When the gov't mortgage bailout plans were first being discussed, we looked at the possibility that many underwater homeowners would simply 'walk away' from their mortgages when their ARM interest rates were due to reset. Many thought that this would NOT happen, for a variety of reasons. However, it appears that homeowners are walking away in droves ... and some are actually attempting to earn a profit helping homeowners to do so !!!
(snip)"
If you are facing or considering foreclosure, you're not alone.
* Are you stressed out about your mortgage payments?
* Do you have little or no equity in your home?
* Have you had trouble trying to sell your house?
* Is your home sinking under the waves of the real estate crash?
* What if you could live payment free for up to 8 months or more and walk away without owing a penny?
Unshackle yourself today from a losing investment and use our proven method to Walk Away.
If you QUALIFY for our plan:
Your lender WILL NOT be able to call you in attempt to collect!
Your lender WILL NOT be able to collect any deficiency or loss they may receive by you walking away!
You WILL be able to stay in your home for up to 8 months or more without having to pay anything to your lender!
You CAN have the foreclosure REMOVED from your credit!
It's important to act now before it's too late!
Let us help you."(snip)
Russ Winter sums it up rather well ...
(snip)"A new trend is a foot. Homeowners (fraudsters?) are jingle mailing, and just turning over the keys. In places like California there are few consequences to doing do. “Lenders” should not be “surprised” if that’s the least line of resistance. Who would a thunk that owners without skin in the game would turn over the keys where the bank eats the loss? Surprise, surprise, there is no incentive to refinance.

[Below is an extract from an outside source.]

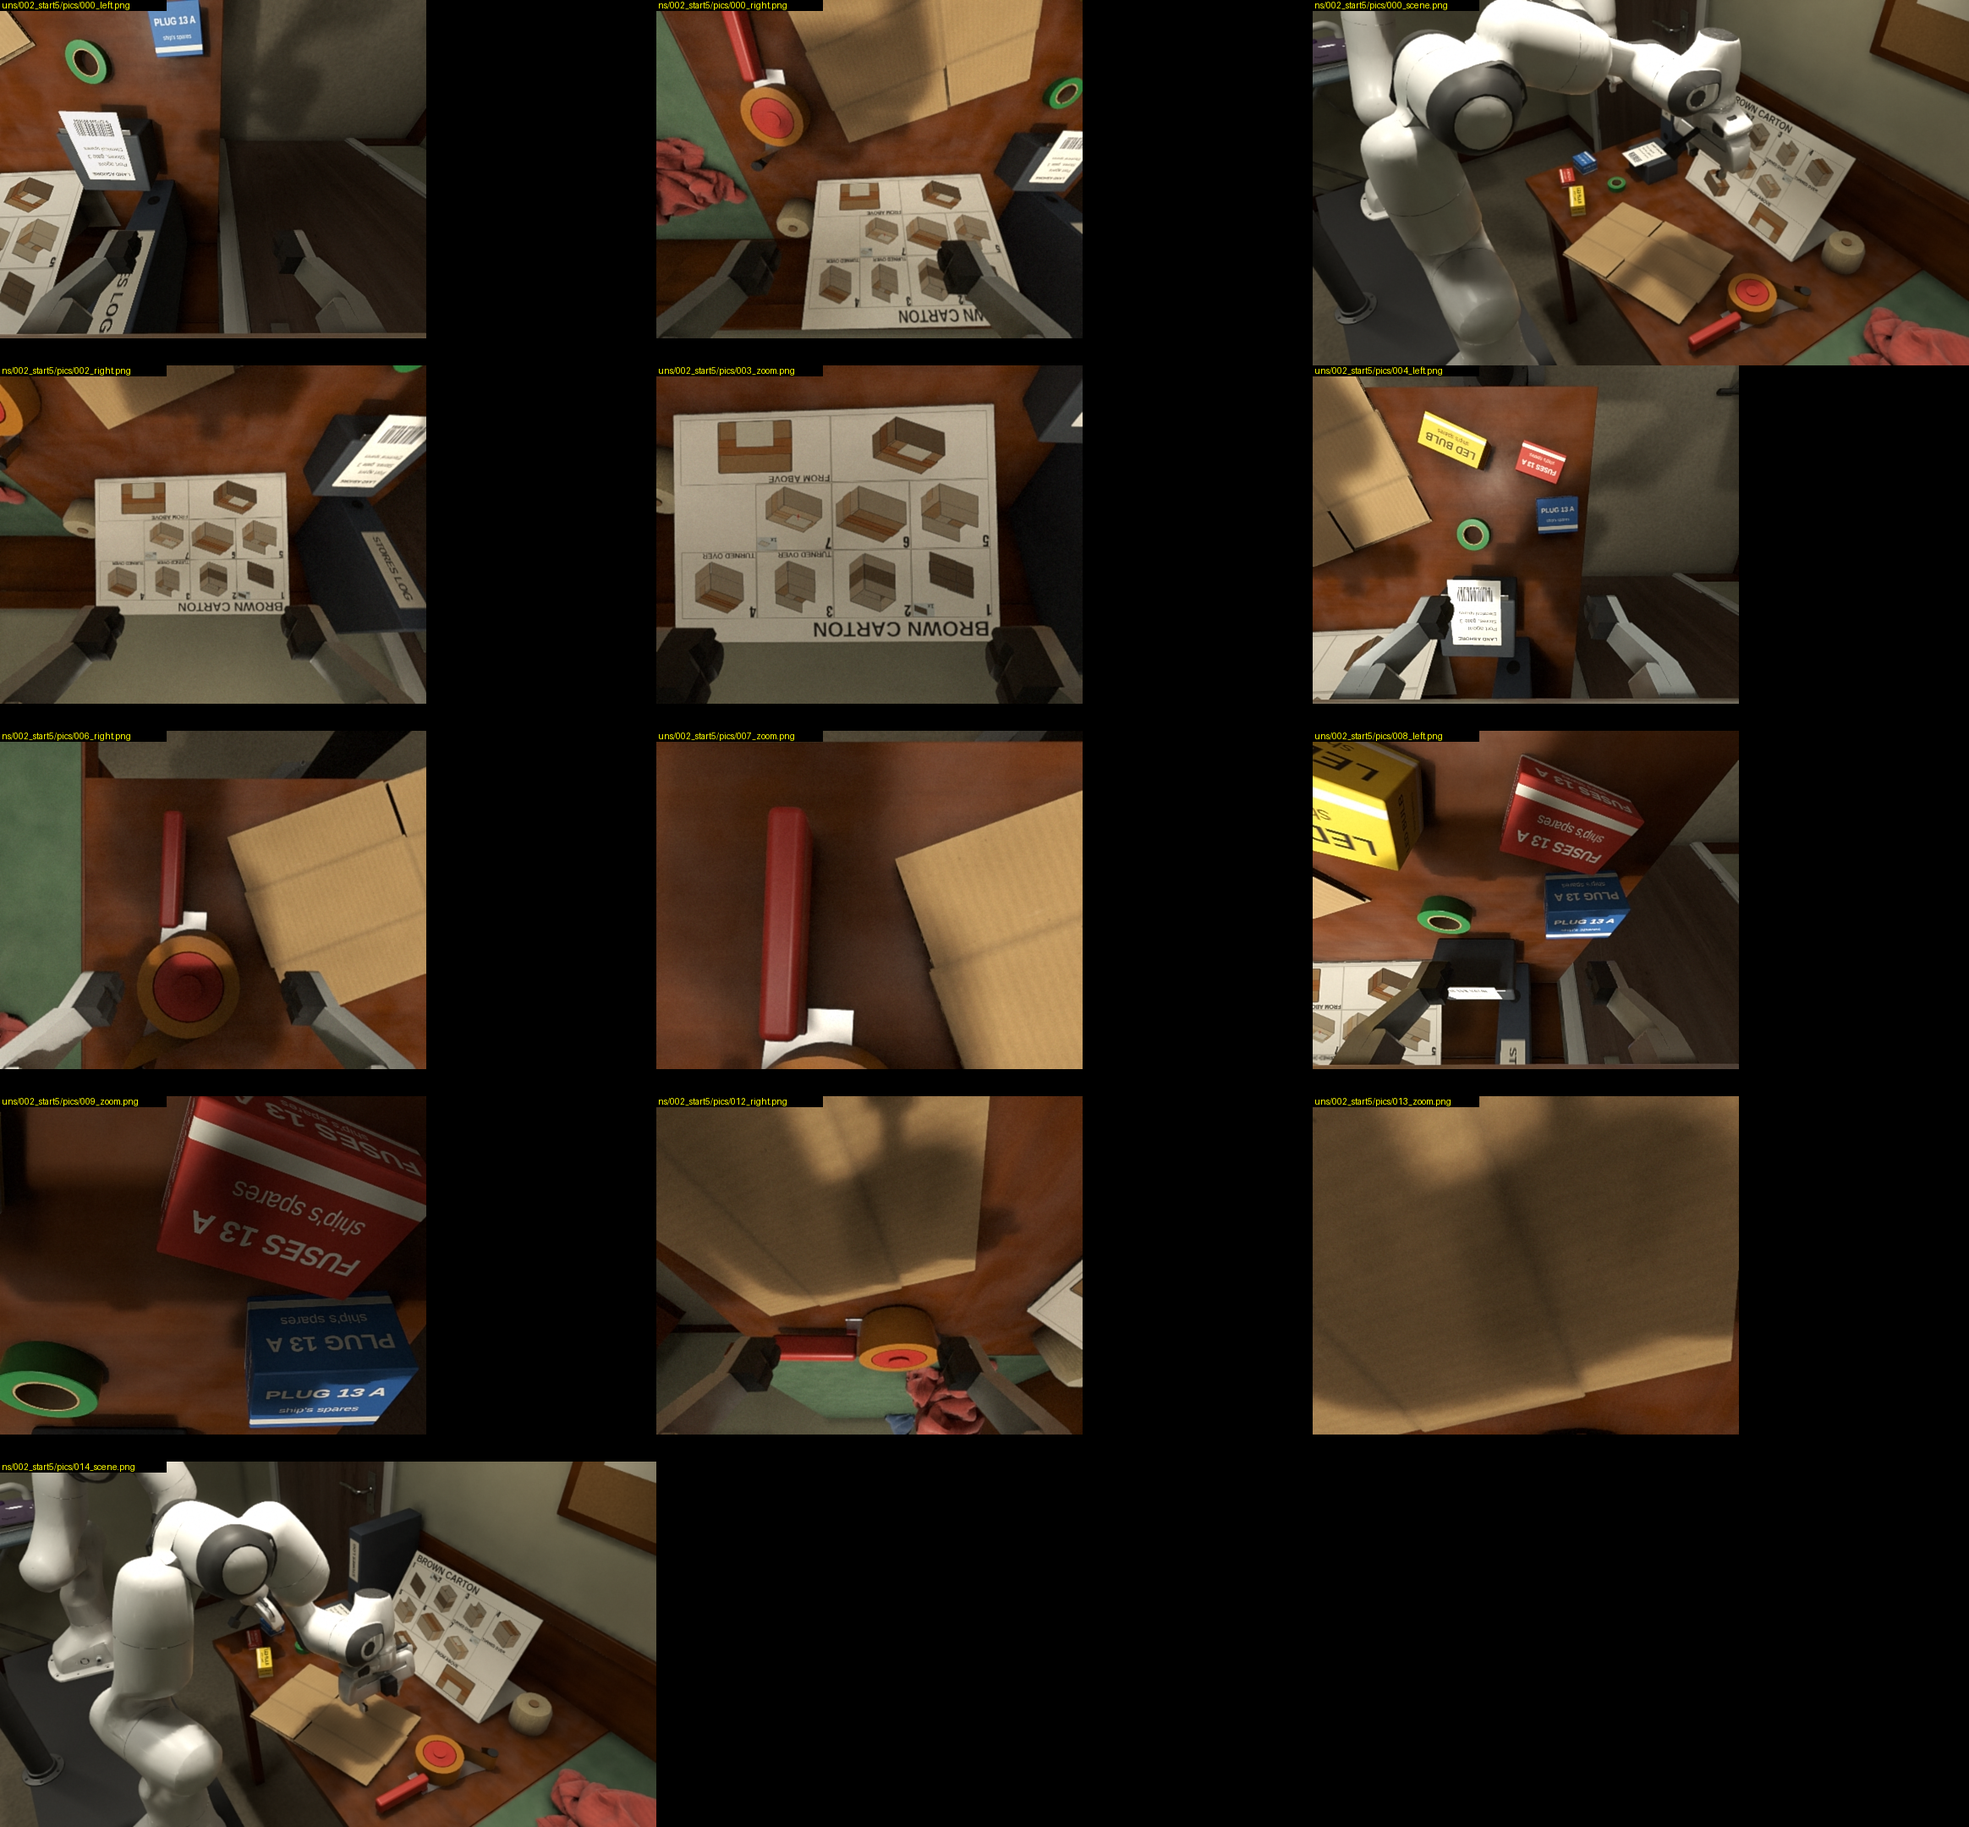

Richard DeKaser, chief economist for National City Corp notes that while all credit metrics are deteriorating, mortgage delinquencies are rising disproportionately. “That makes sense if people are choosing to walk away,” The stage is set for this kind of thing particularly in California, where huge numbers of buyers used low or no-down deals to buy homes. The trend has even spawned at least one new business, San Diego-based YouWalkAway.com, which for a fee of $1,000 purports to guide clients through the process of ditching their mortgages. It launched in early January, and says it has already signed up 180 clients. California is a bit of a safe haven for these borrowers, since banks that repossess and then sell a foreclosed property for less than the mortgage that was owed on it cannot come after borrowers for the difference - as long as it’s the initial mortgage, one that has not been refinanced. So if a borrower owes $200,000 and the bank sells the house for $170,000, the borrower comes out of it debt-free.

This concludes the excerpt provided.